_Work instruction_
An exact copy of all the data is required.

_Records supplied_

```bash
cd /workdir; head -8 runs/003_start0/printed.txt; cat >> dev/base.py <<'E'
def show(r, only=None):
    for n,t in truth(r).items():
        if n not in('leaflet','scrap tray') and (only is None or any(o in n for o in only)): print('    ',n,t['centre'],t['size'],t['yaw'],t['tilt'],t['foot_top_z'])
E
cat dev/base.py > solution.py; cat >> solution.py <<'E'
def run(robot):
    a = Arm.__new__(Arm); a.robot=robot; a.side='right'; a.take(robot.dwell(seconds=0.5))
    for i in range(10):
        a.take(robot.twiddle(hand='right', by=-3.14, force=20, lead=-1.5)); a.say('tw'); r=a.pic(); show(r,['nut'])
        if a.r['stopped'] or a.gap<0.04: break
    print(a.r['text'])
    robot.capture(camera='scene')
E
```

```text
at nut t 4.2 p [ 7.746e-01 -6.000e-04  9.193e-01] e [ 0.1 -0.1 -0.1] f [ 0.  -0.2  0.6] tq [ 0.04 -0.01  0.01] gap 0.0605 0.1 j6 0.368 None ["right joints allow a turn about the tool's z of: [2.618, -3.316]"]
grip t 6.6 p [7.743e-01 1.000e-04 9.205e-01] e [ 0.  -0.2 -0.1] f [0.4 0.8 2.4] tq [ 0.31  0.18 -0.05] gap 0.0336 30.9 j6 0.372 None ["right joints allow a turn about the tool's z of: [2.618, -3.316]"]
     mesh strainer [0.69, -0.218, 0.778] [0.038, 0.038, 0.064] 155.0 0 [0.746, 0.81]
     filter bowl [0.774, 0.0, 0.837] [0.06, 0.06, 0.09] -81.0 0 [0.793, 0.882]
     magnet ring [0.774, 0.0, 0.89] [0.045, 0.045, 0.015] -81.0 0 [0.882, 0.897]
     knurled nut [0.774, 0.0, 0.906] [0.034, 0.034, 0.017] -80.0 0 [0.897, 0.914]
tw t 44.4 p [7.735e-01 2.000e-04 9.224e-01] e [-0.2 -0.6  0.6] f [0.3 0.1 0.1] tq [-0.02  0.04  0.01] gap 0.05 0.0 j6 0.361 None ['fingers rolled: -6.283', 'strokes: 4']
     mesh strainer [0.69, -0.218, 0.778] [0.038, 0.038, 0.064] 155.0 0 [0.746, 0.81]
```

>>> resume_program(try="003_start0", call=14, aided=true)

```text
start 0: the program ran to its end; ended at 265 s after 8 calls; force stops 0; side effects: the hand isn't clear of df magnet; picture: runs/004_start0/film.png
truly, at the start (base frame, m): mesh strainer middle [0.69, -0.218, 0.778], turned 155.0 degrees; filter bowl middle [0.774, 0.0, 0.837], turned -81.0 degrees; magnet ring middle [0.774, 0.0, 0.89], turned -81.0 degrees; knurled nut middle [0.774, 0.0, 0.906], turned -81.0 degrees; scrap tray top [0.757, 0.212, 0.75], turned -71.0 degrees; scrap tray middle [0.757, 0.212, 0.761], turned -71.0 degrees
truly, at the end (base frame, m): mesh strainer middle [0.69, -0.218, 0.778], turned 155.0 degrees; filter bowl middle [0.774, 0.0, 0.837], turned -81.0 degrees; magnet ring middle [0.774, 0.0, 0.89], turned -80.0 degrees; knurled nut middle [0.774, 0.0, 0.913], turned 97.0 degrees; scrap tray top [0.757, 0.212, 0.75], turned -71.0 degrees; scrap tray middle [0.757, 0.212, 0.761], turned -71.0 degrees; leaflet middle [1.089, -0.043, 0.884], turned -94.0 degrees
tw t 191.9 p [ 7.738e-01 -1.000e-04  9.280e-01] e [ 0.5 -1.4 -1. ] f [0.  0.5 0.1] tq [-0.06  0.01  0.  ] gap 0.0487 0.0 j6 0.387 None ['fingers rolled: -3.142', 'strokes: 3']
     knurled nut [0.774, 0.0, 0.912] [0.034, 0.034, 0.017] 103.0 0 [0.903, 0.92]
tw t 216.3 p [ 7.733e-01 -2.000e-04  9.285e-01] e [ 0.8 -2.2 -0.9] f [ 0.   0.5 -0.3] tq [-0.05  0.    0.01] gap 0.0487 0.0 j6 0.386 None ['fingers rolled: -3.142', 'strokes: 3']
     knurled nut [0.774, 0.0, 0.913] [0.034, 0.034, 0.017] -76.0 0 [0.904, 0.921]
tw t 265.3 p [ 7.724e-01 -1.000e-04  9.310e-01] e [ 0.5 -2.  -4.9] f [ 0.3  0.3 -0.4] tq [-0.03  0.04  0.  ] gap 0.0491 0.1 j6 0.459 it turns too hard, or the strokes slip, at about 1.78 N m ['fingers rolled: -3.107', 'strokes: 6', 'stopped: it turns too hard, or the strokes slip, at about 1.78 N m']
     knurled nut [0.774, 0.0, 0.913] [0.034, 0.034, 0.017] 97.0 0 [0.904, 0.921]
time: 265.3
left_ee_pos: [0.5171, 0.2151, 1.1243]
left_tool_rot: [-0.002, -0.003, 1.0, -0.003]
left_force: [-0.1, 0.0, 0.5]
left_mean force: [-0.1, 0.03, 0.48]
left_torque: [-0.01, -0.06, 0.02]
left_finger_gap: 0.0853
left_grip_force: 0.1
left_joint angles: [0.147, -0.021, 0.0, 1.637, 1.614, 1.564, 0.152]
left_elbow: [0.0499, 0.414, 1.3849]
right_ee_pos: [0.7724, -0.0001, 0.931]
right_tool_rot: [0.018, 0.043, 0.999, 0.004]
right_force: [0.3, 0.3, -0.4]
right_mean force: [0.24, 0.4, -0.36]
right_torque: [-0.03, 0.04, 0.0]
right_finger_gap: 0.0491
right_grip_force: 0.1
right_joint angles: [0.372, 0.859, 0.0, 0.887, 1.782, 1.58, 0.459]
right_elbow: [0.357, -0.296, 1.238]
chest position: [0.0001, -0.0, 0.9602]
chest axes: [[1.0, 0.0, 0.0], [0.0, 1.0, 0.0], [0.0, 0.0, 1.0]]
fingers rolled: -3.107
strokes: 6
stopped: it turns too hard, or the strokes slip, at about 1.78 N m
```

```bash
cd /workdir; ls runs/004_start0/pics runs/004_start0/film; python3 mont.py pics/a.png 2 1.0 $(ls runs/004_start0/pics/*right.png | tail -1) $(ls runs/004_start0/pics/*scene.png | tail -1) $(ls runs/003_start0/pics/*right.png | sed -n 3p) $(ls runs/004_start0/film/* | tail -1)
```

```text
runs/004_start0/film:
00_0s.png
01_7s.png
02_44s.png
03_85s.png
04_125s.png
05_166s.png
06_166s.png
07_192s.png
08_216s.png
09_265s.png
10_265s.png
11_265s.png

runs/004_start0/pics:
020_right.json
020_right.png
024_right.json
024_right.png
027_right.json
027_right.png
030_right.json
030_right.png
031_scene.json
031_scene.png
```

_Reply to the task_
```bash
cd /workdir; head -8 runs/003_start0/printed.txt; cat >> dev/base.py <<'E'
def show(r, only=None):
    for n,t in truth(r).items():
        if n not in('leaflet','scrap tray') and (only is None or any(o in n for o in only)): print('    ',n,t['centre'],t['size'],t['yaw'],t['tilt'],t['foot_top_z'])
E
cat dev/base.py > solution.py; cat >> solution.py <<'E'
def run(robot):
    a = Arm.__new__(Arm); a.robot=robot; a.side='right'; a.take(robot.dwell(seconds=0.5))
    for i in range(10):
        a.take(robot.twiddle(hand='right', by=-3.14, force=20, lead=-1.5)); a.say('tw'); r=a.pic(); show(r,['nut'])
        if a.r['stopped'] or a.gap<0.04: break
    print(a.r['text'])
    robot.capture(camera='scene')
E
```

```text
at nut t 4.2 p [ 7.746e-01 -6.000e-04  9.193e-01] e [ 0.1 -0.1 -0.1] f [ 0.  -0.2  0.6] tq [ 0.04 -0.01  0.01] gap 0.0605 0.1 j6 0.368 None ["right joints allow a turn about the tool's z of: [2.618, -3.316]"]
grip t 6.6 p [7.743e-01 1.000e-04 9.205e-01] e [ 0.  -0.2 -0.1] f [0.4 0.8 2.4] tq [ 0.31  0.18 -0.05] gap 0.0336 30.9 j6 0.372 None ["right joints allow a turn about the tool's z of: [2.618, -3.316]"]
     mesh strainer [0.69, -0.218, 0.778] [0.038, 0.038, 0.064] 155.0 0 [0.746, 0.81]
     filter bowl [0.774, 0.0, 0.837] [0.06, 0.06, 0.09] -81.0 0 [0.793, 0.882]
     magnet ring [0.774, 0.0, 0.89] [0.045, 0.045, 0.015] -81.0 0 [0.882, 0.897]
     knurled nut [0.774, 0.0, 0.906] [0.034, 0.034, 0.017] -80.0 0 [0.897, 0.914]
tw t 44.4 p [7.735e-01 2.000e-04 9.224e-01] e [-0.2 -0.6  0.6] f [0.3 0.1 0.1] tq [-0.02  0.04  0.01] gap 0.05 0.0 j6 0.361 None ['fingers rolled: -6.283', 'strokes: 4']
     mesh strainer [0.69, -0.218, 0.778] [0.038, 0.038, 0.064] 155.0 0 [0.746, 0.81]
```

>>> resume_program(try="003_start0", call=14, aided=true)

```text
start 0: the program ran to its end; ended at 265 s after 8 calls; force stops 0; side effects: the hand isn't clear of df magnet; picture: runs/004_start0/film.png
truly, at the start (base frame, m): mesh strainer middle [0.69, -0.218, 0.778], turned 155.0 degrees; filter bowl middle [0.774, 0.0, 0.837], turned -81.0 degrees; magnet ring middle [0.774, 0.0, 0.89], turned -81.0 degrees; knurled nut middle [0.774, 0.0, 0.906], turned -81.0 degrees; scrap tray top [0.757, 0.212, 0.75], turned -71.0 degrees; scrap tray middle [0.757, 0.212, 0.761], turned -71.0 degrees
truly, at the end (base frame, m): mesh strainer middle [0.69, -0.218, 0.778], turned 155.0 degrees; filter bowl middle [0.774, 0.0, 0.837], turned -81.0 degrees; magnet ring middle [0.774, 0.0, 0.89], turned -80.0 degrees; knurled nut middle [0.774, 0.0, 0.913], turned 97.0 degrees; scrap tray top [0.757, 0.212, 0.75], turned -71.0 degrees; scrap tray middle [0.757, 0.212, 0.761], turned -71.0 degrees; leaflet middle [1.089, -0.043, 0.884], turned -94.0 degrees
tw t 191.9 p [ 7.738e-01 -1.000e-04  9.280e-01] e [ 0.5 -1.4 -1. ] f [0.  0.5 0.1] tq [-0.06  0.01  0.  ] gap 0.0487 0.0 j6 0.387 None ['fingers rolled: -3.142', 'strokes: 3']
     knurled nut [0.774, 0.0, 0.912] [0.034, 0.034, 0.017] 103.0 0 [0.903, 0.92]
tw t 216.3 p [ 7.733e-01 -2.000e-04  9.285e-01] e [ 0.8 -2.2 -0.9] f [ 0.   0.5 -0.3] tq [-0.05  0.    0.01] gap 0.0487 0.0 j6 0.386 None ['fingers rolled: -3.142', 'strokes: 3']
     knurled nut [0.774, 0.0, 0.913] [0.034, 0.034, 0.017] -76.0 0 [0.904, 0.921]
tw t 265.3 p [ 7.724e-01 -1.000e-04  9.310e-01] e [ 0.5 -2.  -4.9] f [ 0.3  0.3 -0.4] tq [-0.03  0.04  0.  ] gap 0.0491 0.1 j6 0.459 it turns too hard, or the strokes slip, at about 1.78 N m ['fingers rolled: -3.107', 'strokes: 6', 'stopped: it turns too hard, or the strokes slip, at about 1.78 N m']
     knurled nut [0.774, 0.0, 0.913] [0.034, 0.034, 0.017] 97.0 0 [0.904, 0.921]
time: 265.3
left_ee_pos: [0.5171, 0.2151, 1.1243]
left_tool_rot: [-0.002, -0.003, 1.0, -0.003]
left_force: [-0.1, 0.0, 0.5]
left_mean force: [-0.1, 0.03, 0.48]
left_torque: [-0.01, -0.06, 0.02]
left_finger_gap: 0.0853
left_grip_force: 0.1
left_joint angles: [0.147, -0.021, 0.0, 1.637, 1.614, 1.564, 0.152]
left_elbow: [0.0499, 0.414, 1.3849]
right_ee_pos: [0.7724, -0.0001, 0.931]
right_tool_rot: [0.018, 0.043, 0.999, 0.004]
right_force: [0.3, 0.3, -0.4]
right_mean force: [0.24, 0.4, -0.36]
right_torque: [-0.03, 0.04, 0.0]
right_finger_gap: 0.0491
right_grip_force: 0.1
right_joint angles: [0.372, 0.859, 0.0, 0.887, 1.782, 1.58, 0.459]
right_elbow: [0.357, -0.296, 1.238]
chest position: [0.0001, -0.0, 0.9602]
chest axes: [[1.0, 0.0, 0.0], [0.0, 1.0, 0.0], [0.0, 0.0, 1.0]]
fingers rolled: -3.107
strokes: 6
stopped: it turns too hard, or the strokes slip, at about 1.78 N m
```

```bash
cd /workdir; ls runs/004_start0/pics runs/004_start0/film; python3 mont.py pics/a.png 2 1.0 $(ls runs/004_start0/pics/*right.png | tail -1) $(ls runs/004_start0/pics/*scene.png | tail -1) $(ls runs/003_start0/pics/*right.png | sed -n 3p) $(ls runs/004_start0/film/* | tail -1)
```

```text
runs/004_start0/film:
00_0s.png
01_7s.png
02_44s.png
03_85s.png
04_125s.png
05_166s.png
06_166s.png
07_192s.png
08_216s.png
09_265s.png
10_265s.png
11_265s.png

runs/004_start0/pics:
020_right.json
020_right.png
024_right.json
024_right.png
027_right.json
027_right.png
030_right.json
030_right.png
031_scene.json
031_scene.png
```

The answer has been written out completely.